The further we slide toward defeat, the higher the Democrats' political fortunes rise. To the extent they offer any clear policy alternative for Iraq, it is either -— depending on your point of view -— to admit, or to guarantee, defeat with a rapid drawdown of American troops. So, their political self-interest objectively coincides with a defeat, and the kind of pullout endorsed at times by high-profile leaders in the party would hasten it.
Or to put it another, if we Democrats would just clap our damn hands, hopes for victory in Iraq would still be alive.
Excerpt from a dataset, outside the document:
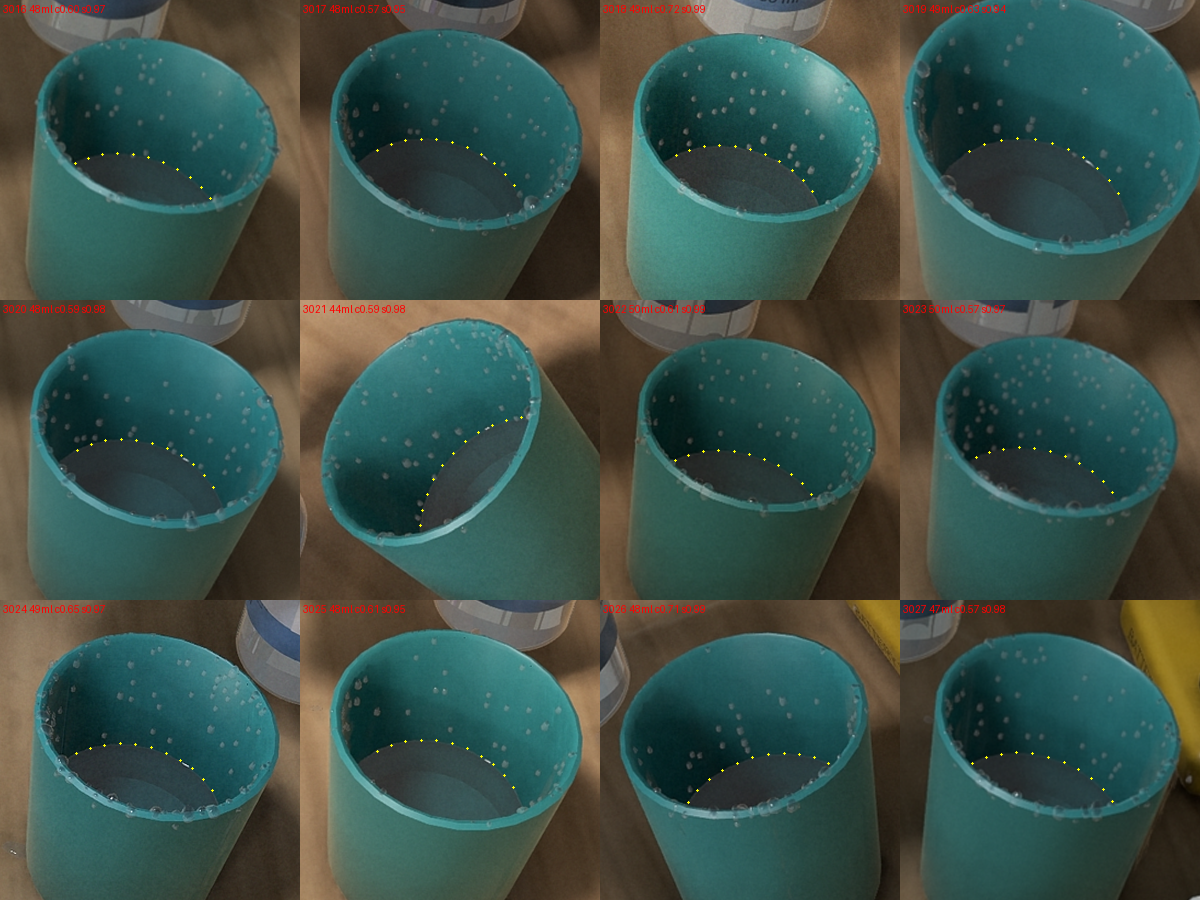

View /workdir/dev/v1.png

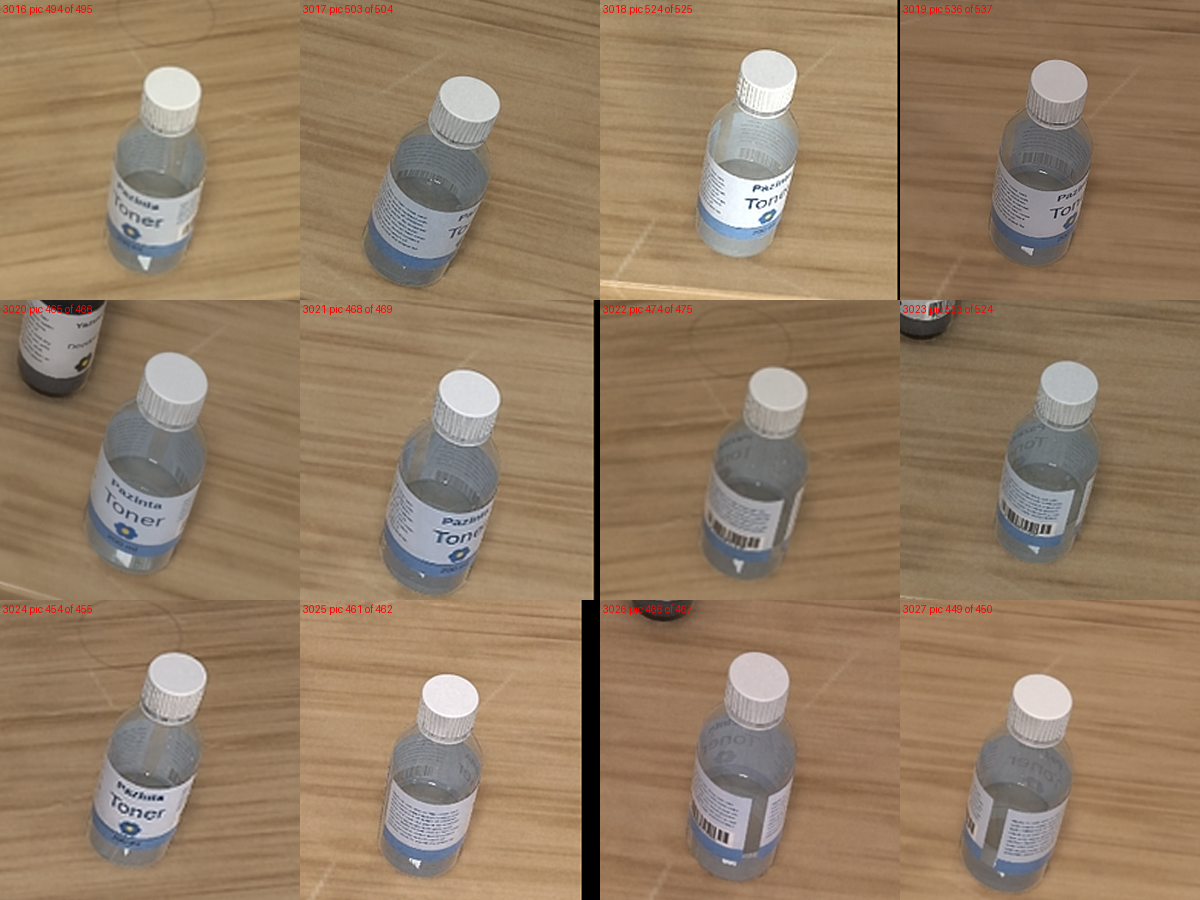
Problem with that is that victory in Iraq isn't really determinant on American faith in the cause. Like Vietnam, victory in Iraq is largely dependent on factors that are outside our direct control. Things like the factions in Iraq figuring out how to work together. Or the Iraqi army and police getting strong enough to quell insurgents. Or the Iraqi government providing basic safety and services to the Iraqi people. Can we influence these things? Yes. Can we directly cause them to happen? Nope. That's up to the Iraqi people. And they may never come. My assessment is that they won't.

In a sense it's like playing roulette. The Republicans are wanting to stay at the table till the winning number pops up, no matter how unlikely that is. The Democrats don't want to piss away any more money on a losing wheel. Us clapping our hands or not clapping our hands has nothing to do with the wheel itself, any more than knocking on wood really keeps bad luck away.

Republicans are still hoping that enough Americans are willing to clap their hands to keep them in power.